Tuesday, December 30, 2003

Dean vs. Clark

Go here for an insightful analysis from Sterling Newberry of the coming Dean vs. Clark race for the Democratic nomination.

I was especially taken with Sterling's points on the thinking of some Democratic party insiders. Their opposition to Dean is not so much a matter of whether they think he can or cannot beat Bush but rather what impact his nomination will have on down-ticket elections, especially the five open Democratic Senate seats in the South. There is the feeling that of the two, Dean or Clark, Clark is the one who gives them the best chance of retaining those seats, regardless of whether Clark has any chance of beating Bush. So the political calculus may be to write off the White House and hope for the best in the Senate.

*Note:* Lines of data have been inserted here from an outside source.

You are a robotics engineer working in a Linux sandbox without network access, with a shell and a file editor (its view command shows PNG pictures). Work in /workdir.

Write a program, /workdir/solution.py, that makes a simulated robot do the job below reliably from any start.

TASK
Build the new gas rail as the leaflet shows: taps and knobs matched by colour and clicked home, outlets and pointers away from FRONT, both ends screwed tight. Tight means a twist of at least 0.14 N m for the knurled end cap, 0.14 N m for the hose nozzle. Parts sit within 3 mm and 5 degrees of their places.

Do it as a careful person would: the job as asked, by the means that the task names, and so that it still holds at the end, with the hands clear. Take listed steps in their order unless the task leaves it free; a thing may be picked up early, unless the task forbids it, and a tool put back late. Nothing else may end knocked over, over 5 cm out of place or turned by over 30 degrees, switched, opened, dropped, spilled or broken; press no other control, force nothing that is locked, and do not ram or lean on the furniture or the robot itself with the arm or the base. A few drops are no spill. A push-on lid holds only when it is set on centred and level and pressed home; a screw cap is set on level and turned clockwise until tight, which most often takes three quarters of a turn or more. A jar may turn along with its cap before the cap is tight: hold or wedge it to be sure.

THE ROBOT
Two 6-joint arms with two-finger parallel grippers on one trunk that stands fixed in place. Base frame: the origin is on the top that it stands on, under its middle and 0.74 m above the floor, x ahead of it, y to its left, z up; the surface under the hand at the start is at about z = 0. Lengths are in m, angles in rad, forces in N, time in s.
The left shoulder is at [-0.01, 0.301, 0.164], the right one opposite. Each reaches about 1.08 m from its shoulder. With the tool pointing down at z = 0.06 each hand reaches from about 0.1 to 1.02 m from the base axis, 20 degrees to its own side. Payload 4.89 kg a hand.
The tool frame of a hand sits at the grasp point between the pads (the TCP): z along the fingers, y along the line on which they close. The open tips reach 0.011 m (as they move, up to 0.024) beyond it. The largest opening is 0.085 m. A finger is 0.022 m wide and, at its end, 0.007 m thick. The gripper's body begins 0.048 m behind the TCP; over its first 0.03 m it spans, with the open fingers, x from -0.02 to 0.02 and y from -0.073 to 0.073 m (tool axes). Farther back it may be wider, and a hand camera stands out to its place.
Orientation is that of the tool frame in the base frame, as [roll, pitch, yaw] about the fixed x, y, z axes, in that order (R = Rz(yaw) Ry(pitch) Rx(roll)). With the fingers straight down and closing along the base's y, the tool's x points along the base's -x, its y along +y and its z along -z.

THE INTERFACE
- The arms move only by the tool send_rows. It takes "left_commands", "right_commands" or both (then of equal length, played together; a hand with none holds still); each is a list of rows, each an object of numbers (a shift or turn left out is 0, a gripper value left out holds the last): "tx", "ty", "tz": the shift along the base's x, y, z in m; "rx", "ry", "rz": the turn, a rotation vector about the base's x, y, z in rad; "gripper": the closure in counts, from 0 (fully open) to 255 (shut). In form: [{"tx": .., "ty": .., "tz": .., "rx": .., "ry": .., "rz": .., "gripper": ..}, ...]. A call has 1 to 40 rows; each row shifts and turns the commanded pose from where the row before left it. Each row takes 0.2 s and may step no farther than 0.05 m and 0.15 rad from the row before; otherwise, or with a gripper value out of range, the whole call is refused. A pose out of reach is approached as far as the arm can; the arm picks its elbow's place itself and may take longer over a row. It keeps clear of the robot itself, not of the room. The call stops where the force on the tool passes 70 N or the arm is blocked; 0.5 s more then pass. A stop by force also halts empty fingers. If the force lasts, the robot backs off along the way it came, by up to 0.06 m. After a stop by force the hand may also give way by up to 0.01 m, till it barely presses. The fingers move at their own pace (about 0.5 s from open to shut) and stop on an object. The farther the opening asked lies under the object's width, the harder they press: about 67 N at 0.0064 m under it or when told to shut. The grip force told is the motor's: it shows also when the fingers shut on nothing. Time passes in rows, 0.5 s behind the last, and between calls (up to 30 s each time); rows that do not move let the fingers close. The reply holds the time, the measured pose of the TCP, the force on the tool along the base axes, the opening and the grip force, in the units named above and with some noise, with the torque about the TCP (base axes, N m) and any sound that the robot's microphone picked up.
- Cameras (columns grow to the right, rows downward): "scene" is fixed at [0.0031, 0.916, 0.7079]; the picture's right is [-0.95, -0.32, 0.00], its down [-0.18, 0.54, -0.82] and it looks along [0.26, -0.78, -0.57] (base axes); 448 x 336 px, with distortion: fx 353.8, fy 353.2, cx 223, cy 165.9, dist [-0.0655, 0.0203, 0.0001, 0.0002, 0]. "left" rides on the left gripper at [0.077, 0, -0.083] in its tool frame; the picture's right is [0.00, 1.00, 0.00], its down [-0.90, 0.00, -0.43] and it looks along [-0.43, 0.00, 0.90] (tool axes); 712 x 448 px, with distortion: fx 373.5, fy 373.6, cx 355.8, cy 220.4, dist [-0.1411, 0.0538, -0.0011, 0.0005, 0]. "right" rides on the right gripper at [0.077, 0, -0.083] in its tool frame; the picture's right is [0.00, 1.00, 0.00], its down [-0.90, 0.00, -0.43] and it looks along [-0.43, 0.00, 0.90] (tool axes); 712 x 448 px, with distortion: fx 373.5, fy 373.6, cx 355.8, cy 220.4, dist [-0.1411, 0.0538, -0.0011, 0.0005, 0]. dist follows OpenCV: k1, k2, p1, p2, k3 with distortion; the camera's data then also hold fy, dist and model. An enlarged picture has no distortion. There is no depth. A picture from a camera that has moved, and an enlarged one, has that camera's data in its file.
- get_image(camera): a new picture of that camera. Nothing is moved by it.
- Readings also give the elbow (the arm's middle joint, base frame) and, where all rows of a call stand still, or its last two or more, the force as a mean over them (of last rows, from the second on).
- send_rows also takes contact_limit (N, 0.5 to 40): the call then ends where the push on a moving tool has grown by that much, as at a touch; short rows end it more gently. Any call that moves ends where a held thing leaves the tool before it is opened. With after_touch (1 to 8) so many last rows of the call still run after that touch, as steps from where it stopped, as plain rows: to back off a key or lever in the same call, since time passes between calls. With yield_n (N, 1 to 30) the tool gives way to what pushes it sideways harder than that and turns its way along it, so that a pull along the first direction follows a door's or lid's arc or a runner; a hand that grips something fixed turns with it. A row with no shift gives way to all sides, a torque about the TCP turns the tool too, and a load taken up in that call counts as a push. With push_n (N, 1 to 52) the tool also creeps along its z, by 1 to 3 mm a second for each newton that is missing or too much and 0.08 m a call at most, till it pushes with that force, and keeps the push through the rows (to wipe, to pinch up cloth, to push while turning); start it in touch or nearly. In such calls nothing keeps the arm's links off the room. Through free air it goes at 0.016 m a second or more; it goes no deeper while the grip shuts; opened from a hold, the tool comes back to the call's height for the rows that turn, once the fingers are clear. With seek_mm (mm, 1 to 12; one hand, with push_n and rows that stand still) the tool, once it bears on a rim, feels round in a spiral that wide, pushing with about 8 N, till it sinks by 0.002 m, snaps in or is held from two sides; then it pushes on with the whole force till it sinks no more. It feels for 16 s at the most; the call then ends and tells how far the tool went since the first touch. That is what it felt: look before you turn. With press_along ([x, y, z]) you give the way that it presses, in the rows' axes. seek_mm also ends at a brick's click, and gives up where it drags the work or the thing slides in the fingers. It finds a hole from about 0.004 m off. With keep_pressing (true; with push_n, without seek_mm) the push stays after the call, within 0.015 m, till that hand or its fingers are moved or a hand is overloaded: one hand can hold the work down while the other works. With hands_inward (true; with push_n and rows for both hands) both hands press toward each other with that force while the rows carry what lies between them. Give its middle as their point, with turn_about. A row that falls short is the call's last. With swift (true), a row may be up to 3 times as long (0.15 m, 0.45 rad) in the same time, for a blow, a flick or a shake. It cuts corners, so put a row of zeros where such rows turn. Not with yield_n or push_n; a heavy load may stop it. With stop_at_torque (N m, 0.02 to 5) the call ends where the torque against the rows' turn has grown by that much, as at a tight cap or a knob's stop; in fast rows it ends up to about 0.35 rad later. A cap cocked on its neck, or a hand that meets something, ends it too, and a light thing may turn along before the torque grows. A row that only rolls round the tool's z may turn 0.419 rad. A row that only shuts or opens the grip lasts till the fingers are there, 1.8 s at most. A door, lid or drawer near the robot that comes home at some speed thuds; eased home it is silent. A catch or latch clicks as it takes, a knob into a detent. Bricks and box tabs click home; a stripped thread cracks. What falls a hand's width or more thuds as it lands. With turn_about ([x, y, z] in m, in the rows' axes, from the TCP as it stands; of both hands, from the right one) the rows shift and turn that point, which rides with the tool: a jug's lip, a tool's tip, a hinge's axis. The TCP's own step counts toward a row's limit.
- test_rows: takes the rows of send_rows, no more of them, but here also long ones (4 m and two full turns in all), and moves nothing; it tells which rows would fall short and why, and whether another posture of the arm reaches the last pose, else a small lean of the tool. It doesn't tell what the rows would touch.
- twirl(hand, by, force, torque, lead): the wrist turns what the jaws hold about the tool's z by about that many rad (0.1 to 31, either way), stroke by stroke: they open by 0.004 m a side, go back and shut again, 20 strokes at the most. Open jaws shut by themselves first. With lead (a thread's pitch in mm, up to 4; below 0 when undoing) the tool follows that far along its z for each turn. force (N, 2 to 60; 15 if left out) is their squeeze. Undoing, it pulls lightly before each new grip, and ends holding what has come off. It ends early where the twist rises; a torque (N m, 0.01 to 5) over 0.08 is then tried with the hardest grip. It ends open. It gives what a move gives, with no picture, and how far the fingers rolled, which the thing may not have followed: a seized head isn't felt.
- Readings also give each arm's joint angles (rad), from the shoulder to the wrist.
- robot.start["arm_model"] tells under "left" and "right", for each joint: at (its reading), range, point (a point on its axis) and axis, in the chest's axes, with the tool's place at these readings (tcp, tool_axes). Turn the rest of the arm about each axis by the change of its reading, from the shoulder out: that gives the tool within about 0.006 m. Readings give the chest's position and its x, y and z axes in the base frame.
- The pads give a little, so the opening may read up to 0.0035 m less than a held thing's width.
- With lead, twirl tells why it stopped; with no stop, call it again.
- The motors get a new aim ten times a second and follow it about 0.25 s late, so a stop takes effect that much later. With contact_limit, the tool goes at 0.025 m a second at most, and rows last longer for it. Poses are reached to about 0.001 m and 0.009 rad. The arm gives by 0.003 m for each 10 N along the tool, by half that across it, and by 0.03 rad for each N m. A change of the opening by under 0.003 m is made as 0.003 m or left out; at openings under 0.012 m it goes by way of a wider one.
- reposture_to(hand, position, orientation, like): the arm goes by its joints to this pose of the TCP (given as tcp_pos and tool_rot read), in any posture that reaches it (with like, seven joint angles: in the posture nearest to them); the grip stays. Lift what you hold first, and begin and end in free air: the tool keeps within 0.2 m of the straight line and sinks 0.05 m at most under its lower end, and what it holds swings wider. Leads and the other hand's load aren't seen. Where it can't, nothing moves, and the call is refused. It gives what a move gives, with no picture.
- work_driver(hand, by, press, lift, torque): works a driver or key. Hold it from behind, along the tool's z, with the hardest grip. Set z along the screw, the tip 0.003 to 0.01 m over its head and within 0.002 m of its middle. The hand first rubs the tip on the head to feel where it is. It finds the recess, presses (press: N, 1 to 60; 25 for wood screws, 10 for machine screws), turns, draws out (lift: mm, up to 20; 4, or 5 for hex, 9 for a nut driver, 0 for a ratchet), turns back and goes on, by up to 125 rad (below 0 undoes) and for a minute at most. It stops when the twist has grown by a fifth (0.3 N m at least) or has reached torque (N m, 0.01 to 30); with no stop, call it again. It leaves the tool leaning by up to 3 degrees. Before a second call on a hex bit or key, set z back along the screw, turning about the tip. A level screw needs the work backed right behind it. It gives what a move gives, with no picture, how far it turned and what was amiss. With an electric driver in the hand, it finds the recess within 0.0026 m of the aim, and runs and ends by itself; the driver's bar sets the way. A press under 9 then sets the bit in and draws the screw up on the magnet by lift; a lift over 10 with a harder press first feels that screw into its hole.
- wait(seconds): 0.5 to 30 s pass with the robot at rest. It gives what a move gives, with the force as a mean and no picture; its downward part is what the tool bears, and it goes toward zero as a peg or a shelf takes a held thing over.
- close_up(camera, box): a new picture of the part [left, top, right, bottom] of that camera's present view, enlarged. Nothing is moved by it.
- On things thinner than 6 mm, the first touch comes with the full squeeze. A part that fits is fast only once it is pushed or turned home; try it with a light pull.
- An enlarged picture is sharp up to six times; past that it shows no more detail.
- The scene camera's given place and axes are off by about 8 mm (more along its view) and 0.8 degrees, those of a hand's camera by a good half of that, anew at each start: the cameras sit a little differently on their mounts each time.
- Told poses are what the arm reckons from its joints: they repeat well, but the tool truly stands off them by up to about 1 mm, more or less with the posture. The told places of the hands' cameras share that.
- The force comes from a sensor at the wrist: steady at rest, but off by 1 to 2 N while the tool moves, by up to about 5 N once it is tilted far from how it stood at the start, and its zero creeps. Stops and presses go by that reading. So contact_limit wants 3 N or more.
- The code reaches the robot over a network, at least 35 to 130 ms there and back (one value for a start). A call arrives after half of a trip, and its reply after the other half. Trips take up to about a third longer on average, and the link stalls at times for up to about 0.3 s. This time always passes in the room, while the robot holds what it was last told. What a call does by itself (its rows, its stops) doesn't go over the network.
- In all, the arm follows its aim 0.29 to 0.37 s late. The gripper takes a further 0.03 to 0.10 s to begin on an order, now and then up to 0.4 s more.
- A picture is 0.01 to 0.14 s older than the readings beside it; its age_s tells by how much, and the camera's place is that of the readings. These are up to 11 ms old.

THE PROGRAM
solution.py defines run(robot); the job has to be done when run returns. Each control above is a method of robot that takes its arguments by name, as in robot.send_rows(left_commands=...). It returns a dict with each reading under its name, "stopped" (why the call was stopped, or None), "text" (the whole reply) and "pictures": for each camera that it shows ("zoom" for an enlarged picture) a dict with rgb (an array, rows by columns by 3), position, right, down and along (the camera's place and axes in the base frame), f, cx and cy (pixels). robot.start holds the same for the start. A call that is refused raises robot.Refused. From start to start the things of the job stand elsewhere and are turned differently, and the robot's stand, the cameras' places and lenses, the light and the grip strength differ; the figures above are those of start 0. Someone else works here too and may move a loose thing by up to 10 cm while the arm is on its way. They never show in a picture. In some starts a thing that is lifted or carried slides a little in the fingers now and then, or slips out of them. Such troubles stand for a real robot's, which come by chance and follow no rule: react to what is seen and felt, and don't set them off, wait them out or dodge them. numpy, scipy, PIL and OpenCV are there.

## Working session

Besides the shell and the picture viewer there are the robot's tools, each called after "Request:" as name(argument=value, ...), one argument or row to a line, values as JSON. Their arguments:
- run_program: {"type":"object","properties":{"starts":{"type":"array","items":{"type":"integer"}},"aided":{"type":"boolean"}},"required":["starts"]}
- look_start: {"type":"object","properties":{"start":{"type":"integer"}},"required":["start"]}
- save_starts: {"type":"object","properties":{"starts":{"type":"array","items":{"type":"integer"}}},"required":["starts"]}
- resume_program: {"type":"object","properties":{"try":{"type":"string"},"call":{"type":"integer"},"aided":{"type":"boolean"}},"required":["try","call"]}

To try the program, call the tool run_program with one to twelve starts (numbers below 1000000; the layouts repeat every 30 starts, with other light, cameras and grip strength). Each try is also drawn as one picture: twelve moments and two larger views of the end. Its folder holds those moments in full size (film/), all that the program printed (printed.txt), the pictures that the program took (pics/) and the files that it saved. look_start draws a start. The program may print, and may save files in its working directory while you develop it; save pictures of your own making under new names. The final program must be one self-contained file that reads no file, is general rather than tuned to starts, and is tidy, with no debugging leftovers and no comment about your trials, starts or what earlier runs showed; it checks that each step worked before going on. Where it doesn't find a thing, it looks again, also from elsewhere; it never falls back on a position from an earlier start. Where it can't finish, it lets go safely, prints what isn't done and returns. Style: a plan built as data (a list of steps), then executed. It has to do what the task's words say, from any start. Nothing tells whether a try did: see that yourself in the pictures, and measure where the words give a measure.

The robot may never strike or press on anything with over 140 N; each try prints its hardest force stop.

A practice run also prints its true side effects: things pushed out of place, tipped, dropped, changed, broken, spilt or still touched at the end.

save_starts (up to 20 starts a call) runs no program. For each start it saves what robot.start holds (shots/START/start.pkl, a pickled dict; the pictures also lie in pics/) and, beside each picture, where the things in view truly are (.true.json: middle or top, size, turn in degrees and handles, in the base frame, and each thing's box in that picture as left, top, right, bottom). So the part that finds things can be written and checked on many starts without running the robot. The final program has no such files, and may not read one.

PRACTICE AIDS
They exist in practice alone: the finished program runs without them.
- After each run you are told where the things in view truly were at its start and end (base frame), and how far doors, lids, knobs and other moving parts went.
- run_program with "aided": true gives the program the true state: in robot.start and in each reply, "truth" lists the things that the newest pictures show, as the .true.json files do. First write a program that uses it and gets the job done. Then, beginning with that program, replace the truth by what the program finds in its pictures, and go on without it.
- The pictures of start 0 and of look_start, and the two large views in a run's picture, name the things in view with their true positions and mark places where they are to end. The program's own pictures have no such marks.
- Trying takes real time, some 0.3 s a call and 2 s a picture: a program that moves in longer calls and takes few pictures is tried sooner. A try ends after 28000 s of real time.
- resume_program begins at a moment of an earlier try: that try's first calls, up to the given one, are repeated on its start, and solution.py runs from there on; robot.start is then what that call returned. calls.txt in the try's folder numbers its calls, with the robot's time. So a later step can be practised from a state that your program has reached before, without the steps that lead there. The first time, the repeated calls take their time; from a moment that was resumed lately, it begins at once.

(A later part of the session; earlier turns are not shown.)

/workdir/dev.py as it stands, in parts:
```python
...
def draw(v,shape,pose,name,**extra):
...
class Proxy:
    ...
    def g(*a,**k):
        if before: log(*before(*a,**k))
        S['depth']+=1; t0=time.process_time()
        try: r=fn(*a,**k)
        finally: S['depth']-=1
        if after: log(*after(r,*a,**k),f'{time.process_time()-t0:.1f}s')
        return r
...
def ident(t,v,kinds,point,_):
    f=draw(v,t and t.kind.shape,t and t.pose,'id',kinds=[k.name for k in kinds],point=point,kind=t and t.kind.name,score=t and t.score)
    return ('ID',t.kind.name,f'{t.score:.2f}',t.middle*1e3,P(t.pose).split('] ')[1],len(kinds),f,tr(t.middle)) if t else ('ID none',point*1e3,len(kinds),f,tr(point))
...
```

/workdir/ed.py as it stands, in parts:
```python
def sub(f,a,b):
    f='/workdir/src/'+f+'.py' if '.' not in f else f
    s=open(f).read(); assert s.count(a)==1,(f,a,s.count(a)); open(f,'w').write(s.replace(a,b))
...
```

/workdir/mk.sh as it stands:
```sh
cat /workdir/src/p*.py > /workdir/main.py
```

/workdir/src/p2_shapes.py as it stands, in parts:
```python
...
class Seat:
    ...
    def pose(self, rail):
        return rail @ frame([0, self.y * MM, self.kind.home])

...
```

If this is so, and I think it is, than it is yet another demonstration of the loser strategy that has dominated Democratic political thinking for the last couple of election cycles: play defense, staunch our wounds, don't risk making things worse and hope for the best in the future. The reason this is a loser strategy is because it almost inevitably leads to the very things it is defined to defend against: Democrats are increasingly seen as wimps, they  lose more power and their future prospects become dimmer and dimmer.

Dean may not be the figure that leads the Democrats out of the wilderness. But until someone actually tries to do it the best the Democrats can hope for is to not walk even farther into the gloom.